Final answer:
Using the CAPM model, given a risk-free rate of 6%, beta of 0.3, and equity premium of 5.7%, the expected rate of return is 7.71%. Factoring in default risk, the expected recovery is $995, leading to a fair CAPM market price for the municipal bond of approximately $923.52.
Step-by-step explanation:
To determine a fair market price for a $1,000 municipal bond using the Capital Asset Pricing Model (CAPM), we have to consider the expected rate of return based on the bond's risk. The CAPM formula is expressed as:
Expected return = Risk-free rate + (Beta × Market risk premium)
Given a risk-free rate of 6%, a beta of 0.3, and an equity premium of 5.7%, the expected rate of return can be calculated as:
Expected return = 0.06 + (0.3 × 0.057) = 0.06 + 0.0171 = 0.0771 or 7.71%
Now, considering the default risk, the expected recovery on the bond is 0.71 × $1,000 + (1 - 0.71) × $950 = $710 + $285 = $995.

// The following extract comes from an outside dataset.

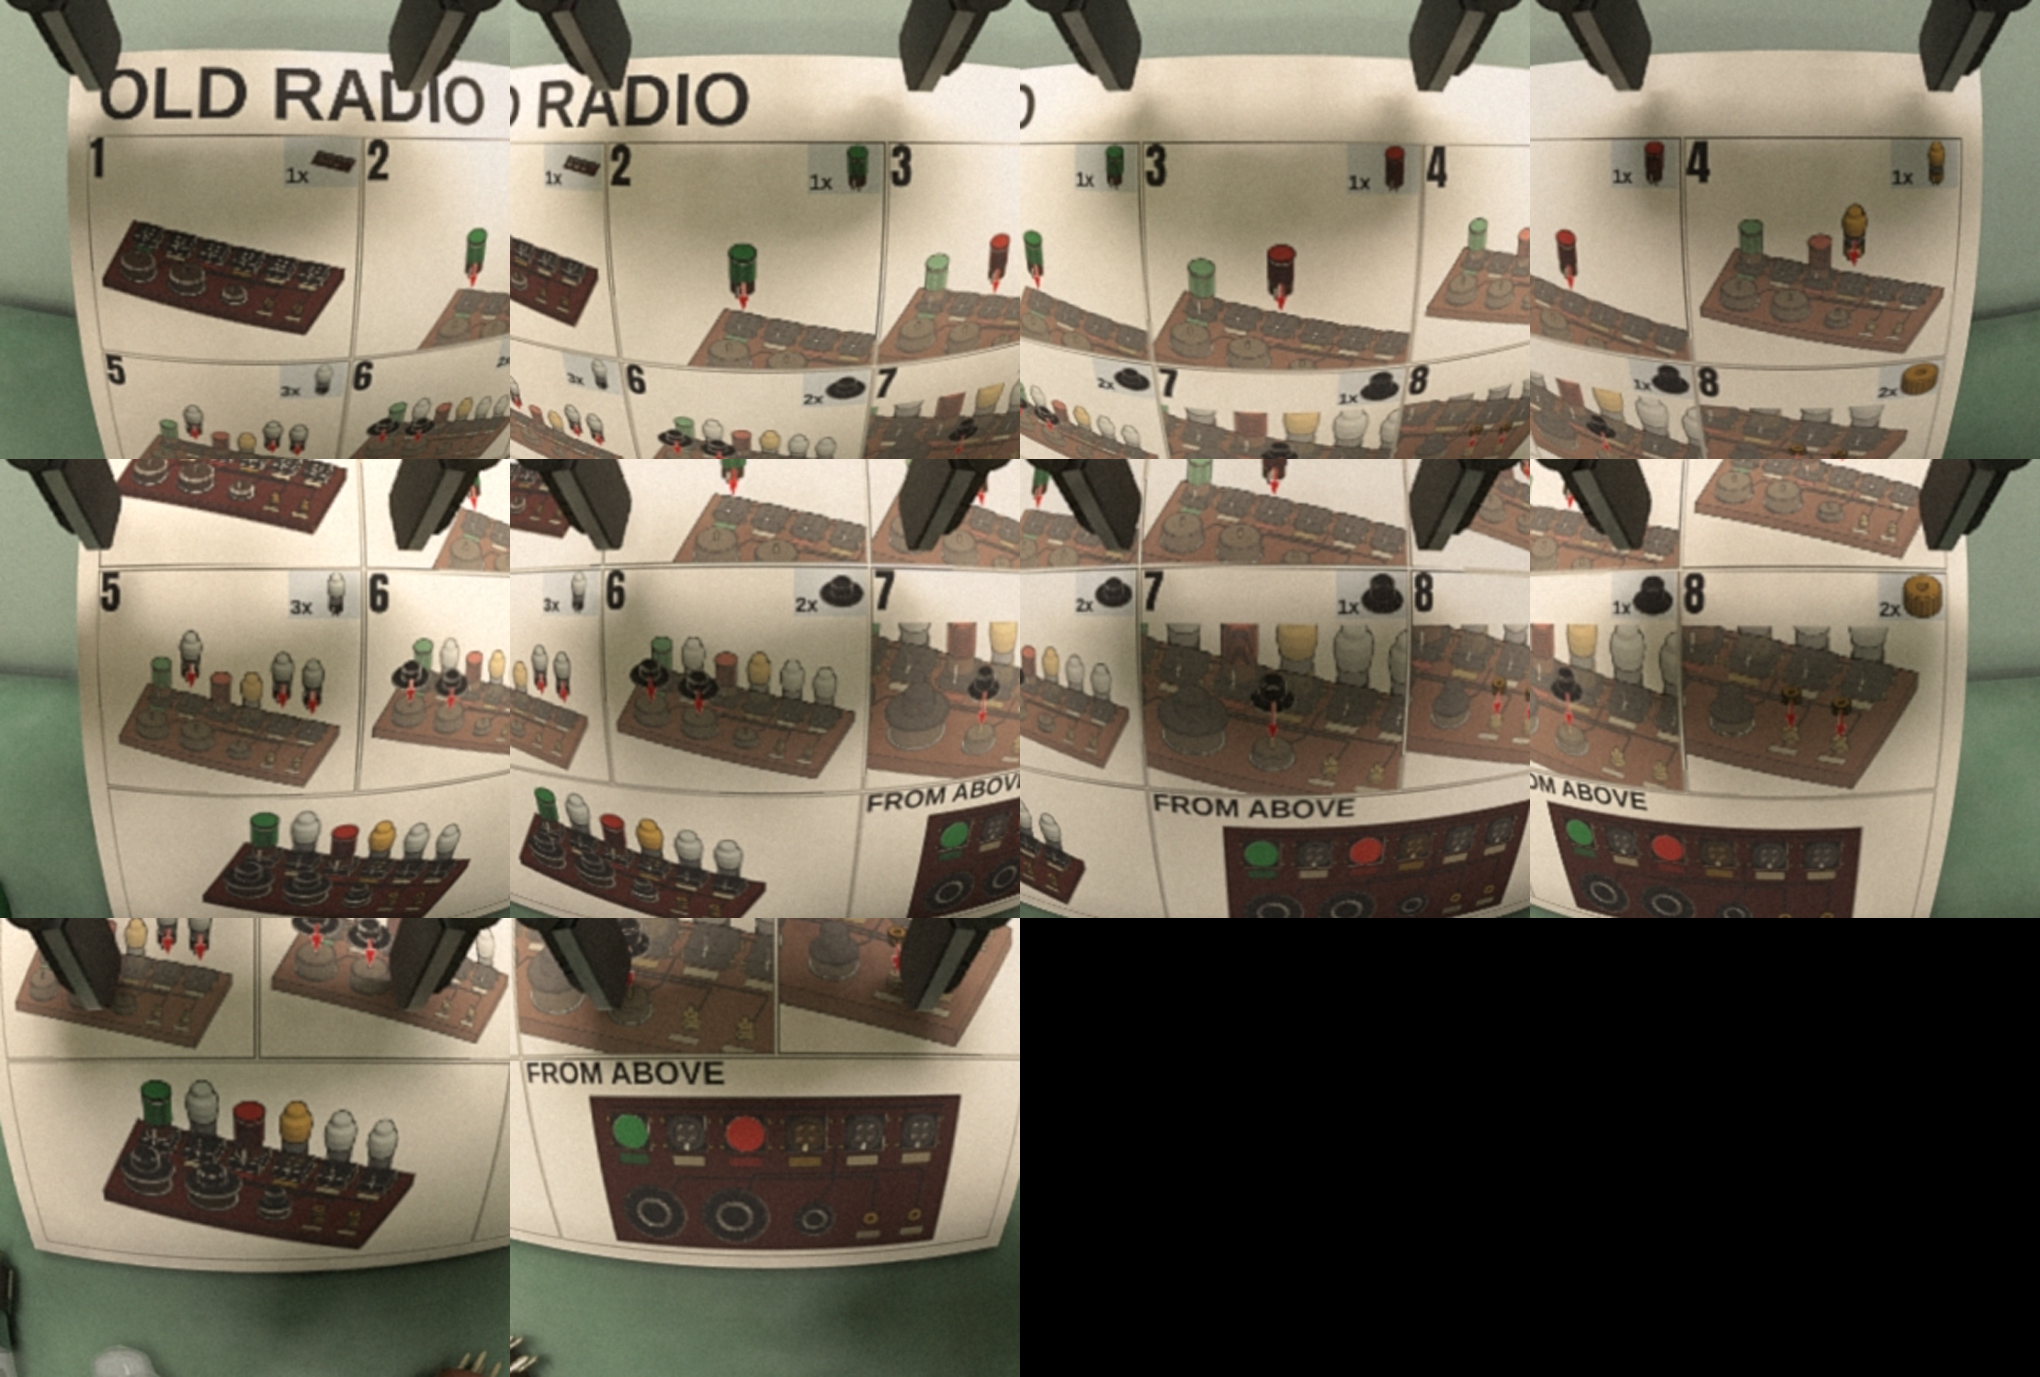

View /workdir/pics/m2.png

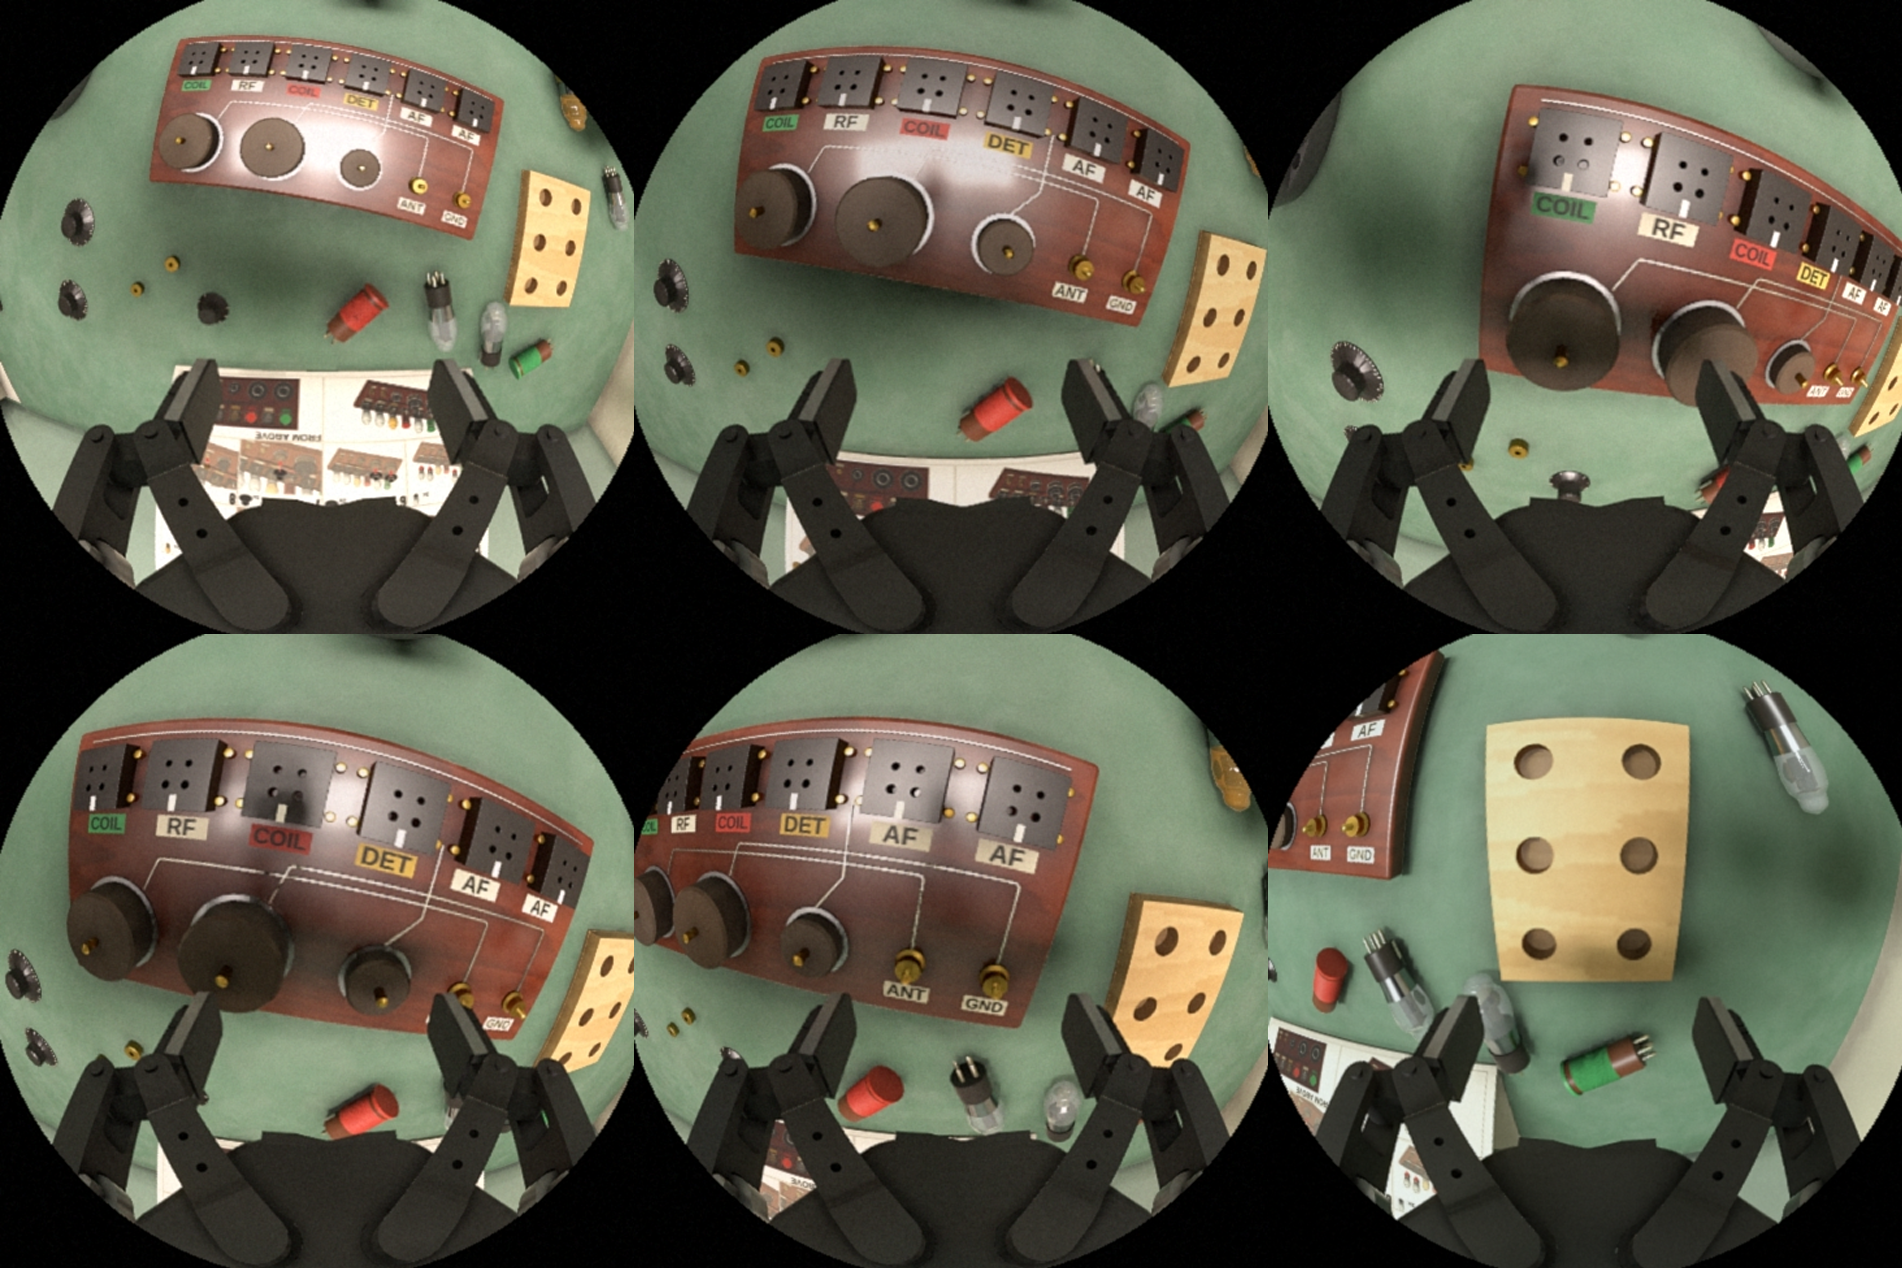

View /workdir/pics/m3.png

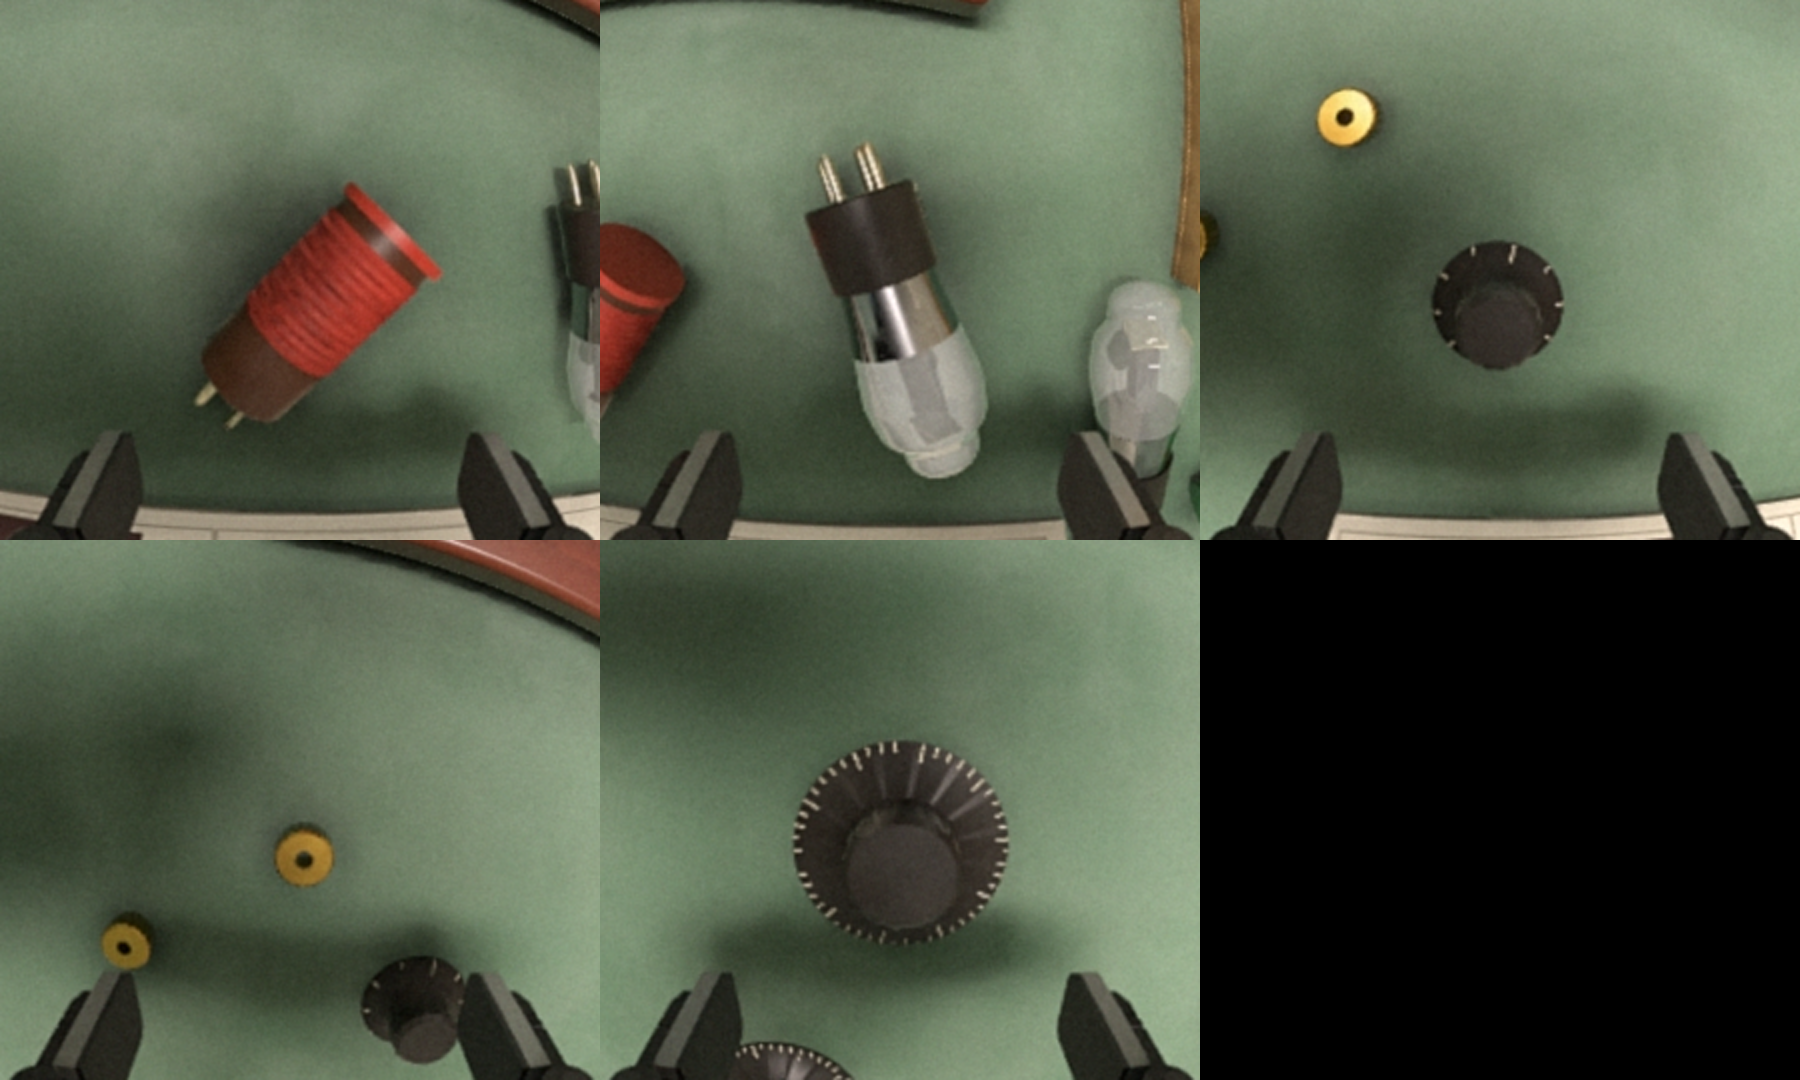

The fair price of the bond can be calculated based on the expected recovery and the required rate of return:
Fair price = Expected recovery / (1 + Expected return) = $995 / (1 + 0.0771) ≈ $923.52
Thus, considering the default risk and the CAPM expected return, a fair CAPM market price for the bond would be approximately $923.52.